Pierre-Octave est myope comme une taupe et sa peau est restée malade depuis sa puberté. Il a peu d’amis, on va même dire qu’il n’en a pas du tout, il avait donc organisé sa solitude en se passionnant pour le modélisme, et après s’être frotté aux avions et aux bateaux il cherchait à modéliser des objets des plus insolites, des meubles grands ou petits, des instruments de musiques, des monuments…
Ce samedi matin, il s’est levé de bonne humeur, malgré les nouvelles tristes que diffusait la radio. Ainsi le vieux pape ne se remettait pas… Son rêve d’aller à sa rencontre aux prochaines journées internationales de la jeunesse en Allemagne s’évanouissait petit à petit… Comme il aurait pourtant aimé y emmener Marie-Adelaïde ! Mais sans doute d’ici là le pape serait-il décédé et un autre pape aurait pris la place, mais sans avoir l’aura du dernier, il ne pourrait jamais dire, « je l’ai vu moi de mes propres yeux en 2005 et j’y étais avec Marie-Adelaïde ! »
Il passa rapidement sous la douche, son corps s’était musclé, il ne fréquentait certes pas les salles de musculation, ne supportant pas l’odeur de sueur qui s’en dégageait ni les regards appuyés de certains hommes trahissant par là leurs pulsions homosexuelles conscientes ou inconscientes. Non il s’entraînait à la maison, il avait tout ce qu’il fallait, il avait sa mini salle de musculation pour lui tout seul et il était le seul à y pénétrer, à l’exception bien sûr de la femme de ménage, il n’allait quand même pas faire le ménage, non ?
Il se lava le corps comme il en avait l’habitude au savon de Marseille, il avait horreur des odeurs, elles étaient pour lui toutes agressives, que ce soit les mauvaises, la sueur, l’urine ou les soit disant bonnes, pourquoi se parfumer ? Il n’en voyait décidemment pas la raison, il ne la voyait déjà pas chez les femmes, alors chez les hommes ! Non la seule odeur qu’il supportait c’est celle du « propre », celle émanant du savon tiède !
Puis il examina son visage, le récent traitement dermatologique d’un pourtant très renommé spécialiste des hôpitaux de Paris ne donnait pas plus de résultat que les autres. A 22 ans il restait boutonneux, acnéique, quand un de ces vilains boutons guérissait, un autre surgissait ailleurs, et cela lui minait la vie.
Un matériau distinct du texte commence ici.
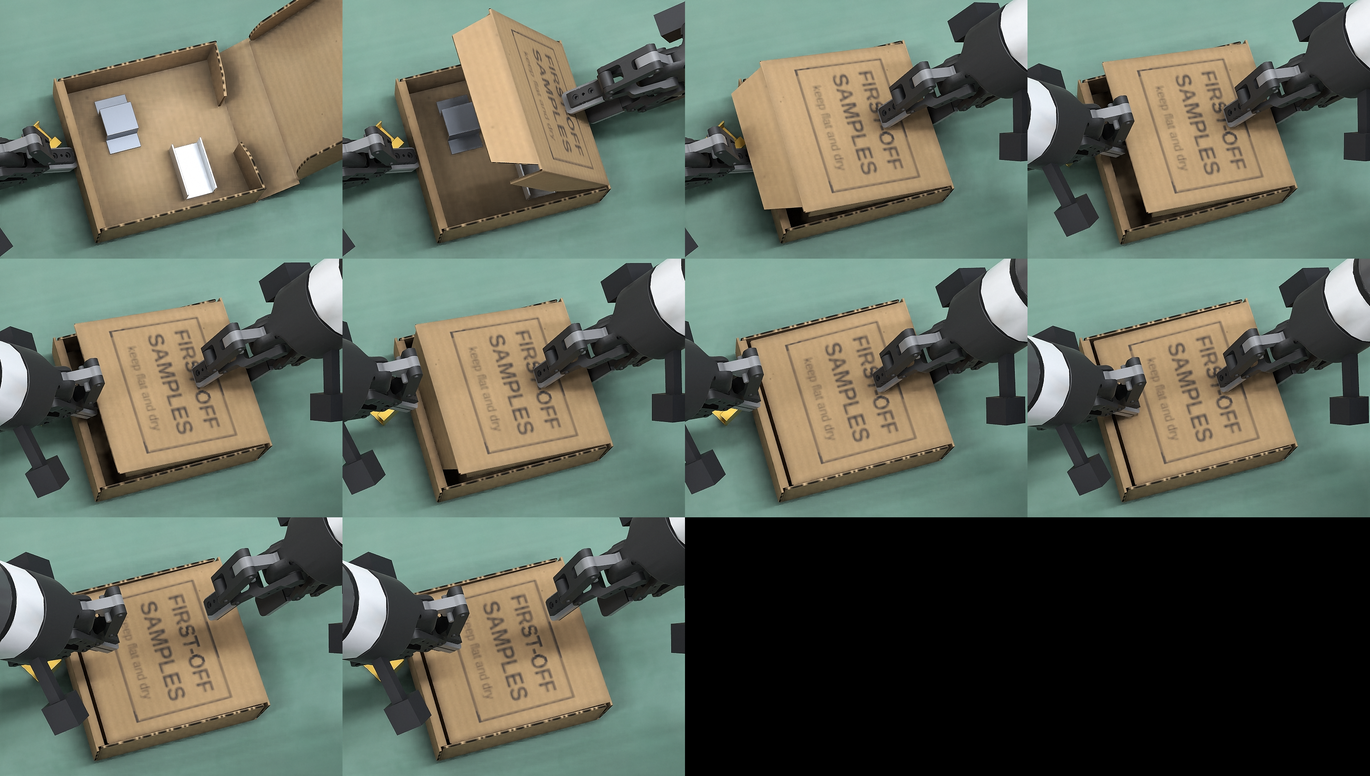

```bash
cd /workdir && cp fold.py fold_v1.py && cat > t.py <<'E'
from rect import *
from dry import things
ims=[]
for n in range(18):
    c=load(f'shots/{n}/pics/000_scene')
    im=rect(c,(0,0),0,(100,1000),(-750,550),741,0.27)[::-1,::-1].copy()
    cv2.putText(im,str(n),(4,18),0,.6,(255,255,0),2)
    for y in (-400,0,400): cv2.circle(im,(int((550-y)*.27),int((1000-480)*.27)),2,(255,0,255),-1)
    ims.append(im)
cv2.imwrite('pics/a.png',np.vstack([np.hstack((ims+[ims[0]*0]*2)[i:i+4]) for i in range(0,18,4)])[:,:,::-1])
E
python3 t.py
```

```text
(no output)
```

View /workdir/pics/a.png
Il se passa sans y croire la dernière lotion prescrite et entrepris de s’habiller.
Il lui fallait maintenant mettre son plan du week-end à exécution.
C’est tremblant d’appréhension qu’il saisit son téléphone portable. Hier soir il n’avait pu joindre Marie-Adelaïde. Répondrait-elle aujourd’hui ?
– Allo ! Marie-Adelaïde !
– Bonjour, Pierre-Octave !
– J’ai cherché à vous… à te joindre, hier soir… (il avait du mal avec ce tutoiement qu’elle lui avait pratiquement imposé)
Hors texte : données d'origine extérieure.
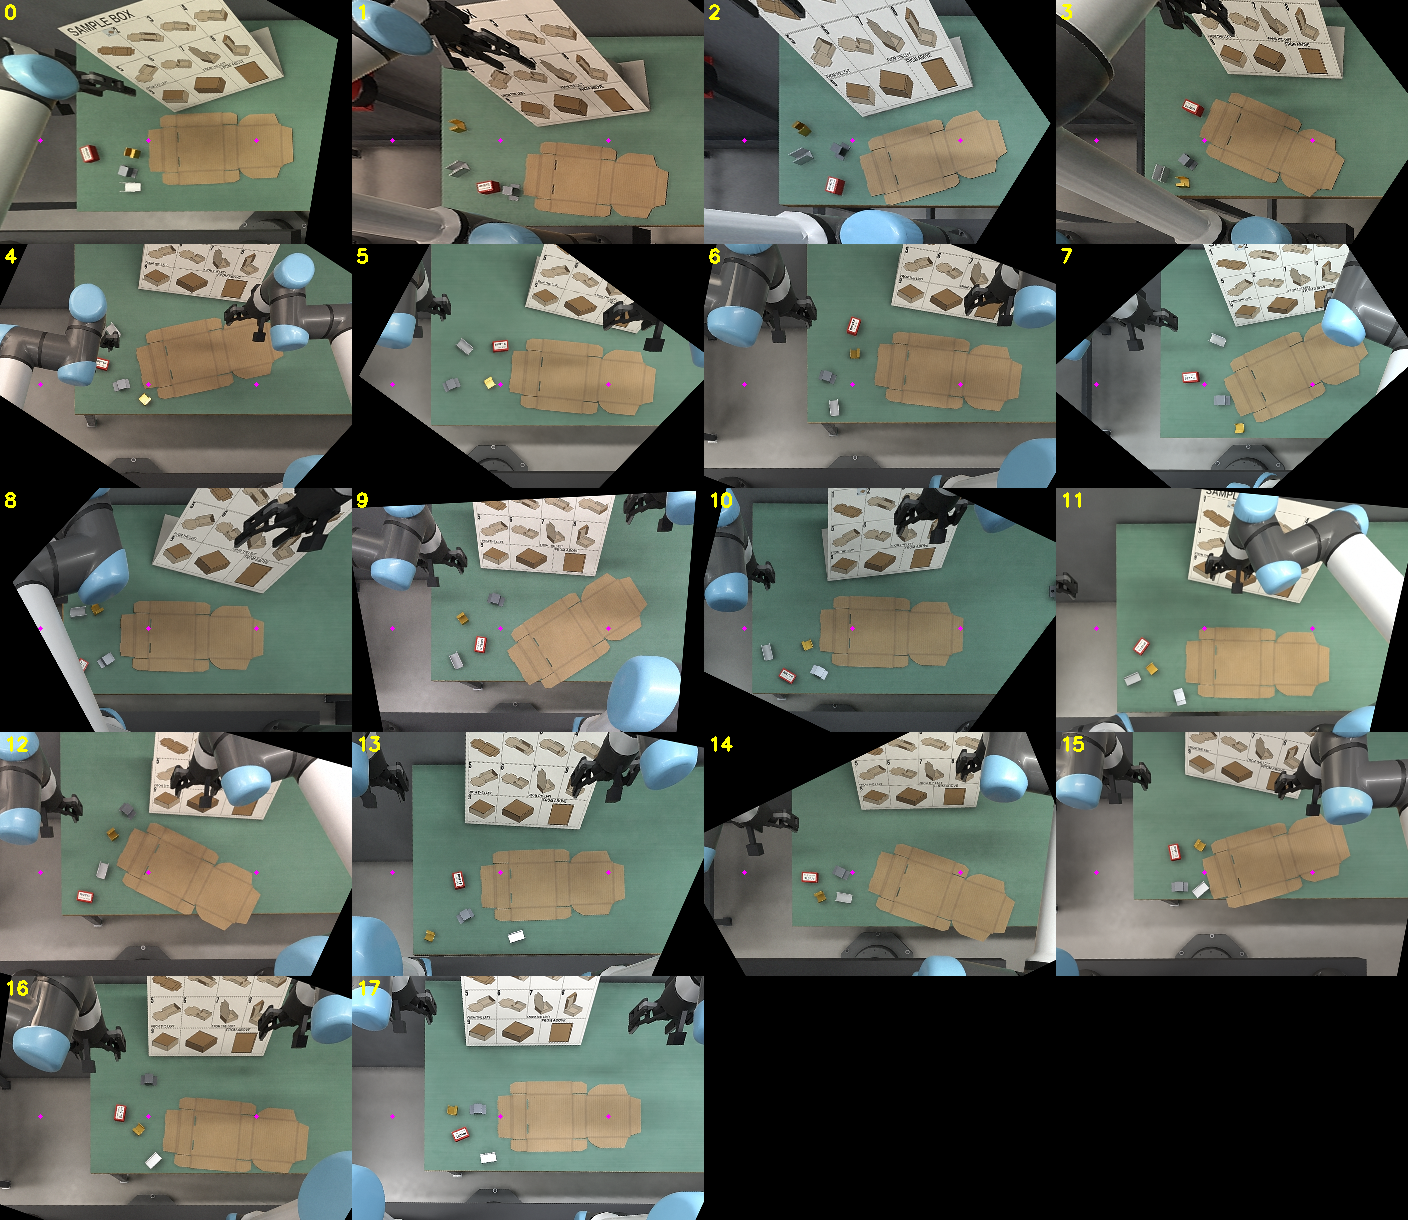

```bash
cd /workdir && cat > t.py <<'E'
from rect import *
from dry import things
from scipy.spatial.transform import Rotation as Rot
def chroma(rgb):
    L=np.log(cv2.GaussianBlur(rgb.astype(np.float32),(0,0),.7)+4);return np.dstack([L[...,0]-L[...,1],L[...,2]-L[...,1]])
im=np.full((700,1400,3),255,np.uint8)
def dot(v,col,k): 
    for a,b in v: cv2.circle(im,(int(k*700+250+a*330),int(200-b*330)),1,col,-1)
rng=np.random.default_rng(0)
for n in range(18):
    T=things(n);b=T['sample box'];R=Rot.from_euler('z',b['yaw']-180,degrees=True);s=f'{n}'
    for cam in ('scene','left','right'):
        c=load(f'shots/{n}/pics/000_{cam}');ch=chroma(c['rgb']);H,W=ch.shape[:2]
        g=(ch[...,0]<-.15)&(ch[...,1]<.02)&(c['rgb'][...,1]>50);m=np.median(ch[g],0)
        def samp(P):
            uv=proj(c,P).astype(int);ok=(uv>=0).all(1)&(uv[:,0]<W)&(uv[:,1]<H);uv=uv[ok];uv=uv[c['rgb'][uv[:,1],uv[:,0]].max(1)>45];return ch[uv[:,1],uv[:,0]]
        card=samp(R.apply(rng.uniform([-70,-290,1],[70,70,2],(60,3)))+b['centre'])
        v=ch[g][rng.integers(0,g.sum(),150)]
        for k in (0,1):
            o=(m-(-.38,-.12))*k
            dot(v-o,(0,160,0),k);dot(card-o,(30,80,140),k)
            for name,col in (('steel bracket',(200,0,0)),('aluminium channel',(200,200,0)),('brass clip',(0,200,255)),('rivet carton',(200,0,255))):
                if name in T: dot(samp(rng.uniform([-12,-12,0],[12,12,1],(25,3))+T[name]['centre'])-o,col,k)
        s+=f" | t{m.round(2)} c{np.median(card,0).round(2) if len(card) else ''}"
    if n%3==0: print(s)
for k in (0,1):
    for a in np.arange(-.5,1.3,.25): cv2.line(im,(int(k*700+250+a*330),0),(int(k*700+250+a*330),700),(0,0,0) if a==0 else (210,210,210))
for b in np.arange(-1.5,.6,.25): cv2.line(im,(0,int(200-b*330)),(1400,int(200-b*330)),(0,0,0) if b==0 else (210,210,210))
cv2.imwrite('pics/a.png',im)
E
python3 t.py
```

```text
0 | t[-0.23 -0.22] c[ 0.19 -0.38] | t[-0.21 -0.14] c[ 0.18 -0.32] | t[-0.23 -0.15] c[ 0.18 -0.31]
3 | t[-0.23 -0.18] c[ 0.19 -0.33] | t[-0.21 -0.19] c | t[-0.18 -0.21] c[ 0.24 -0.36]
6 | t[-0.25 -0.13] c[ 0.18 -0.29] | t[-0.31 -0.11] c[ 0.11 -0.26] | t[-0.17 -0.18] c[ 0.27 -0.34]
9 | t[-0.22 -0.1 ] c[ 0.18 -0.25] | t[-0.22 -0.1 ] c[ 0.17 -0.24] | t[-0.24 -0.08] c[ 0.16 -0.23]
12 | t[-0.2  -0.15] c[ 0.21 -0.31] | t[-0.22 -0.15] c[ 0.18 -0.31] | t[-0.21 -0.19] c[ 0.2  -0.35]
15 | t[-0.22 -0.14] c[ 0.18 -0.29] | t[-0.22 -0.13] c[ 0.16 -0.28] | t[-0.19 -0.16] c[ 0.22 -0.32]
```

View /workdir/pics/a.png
– Oui, bon, ben je n’étais pas joignable ! Répondit la jeune femme sans autre précision
– Je suis seul à la maison tout le week end ! Je pensais qu’on pourrait peut être en profiter !
– Profiter de quoi ! Tu veux que je vienne chez toi ?
– Oui, je voulais vous… te faire découvrir quelque chose d’intéressant !
– Ça ne me dit trop rien, par contre si tu veux que nous sortions ensemble, je ne suis pas contre, il passe un festival de films japonais au quartier latin, j’aimerais bien voir un ou deux…
– Ce n’est pas contradictoire, on peut aller au restaurant, voir un film après et avant tout ça, on peut se voir chez moi !
– Mais pourquoi faire ?
– Fais moi confiance, c’est une surprise !
– Je vais réfléchir je te rappelle dans un quart d’heure !
De quoi avait-elle peur, il n’allait tout de même pas la violer ?
Il avait rencontré Marie-Adelaïde lors d’un court séjour dans une clinique dermatologique, toujours pour ces problèmes de boutons… Des problèmes elle en avait aussi, mais elle ce n’était pas des boutons, c’était des plaques rougeâtres. Ils étaient du même milieu, se reconnurent dans quelques goûts et idées communes, mais pas dans toutes, il lui avait parlé de sa passion pour le modélisme et cela avait semblé la passionner… et ils se revirent….
Il avait commencé à parler à ses parents de cette jeune femme, bientôt il leur présenterait, mais il faudrait aussi qu’il annonce à sa dulcinée qu’il souhaitait se fiancer avec elle… la peur d’un refus le rendait malade, pourtant il faudrait bien qu’il ose un jour le faire… la seule solution était de multiplier les sorties avec elle, les sorties, les invitations, les contacts, afin que la suite devienne comme un aboutissement logique et naturel.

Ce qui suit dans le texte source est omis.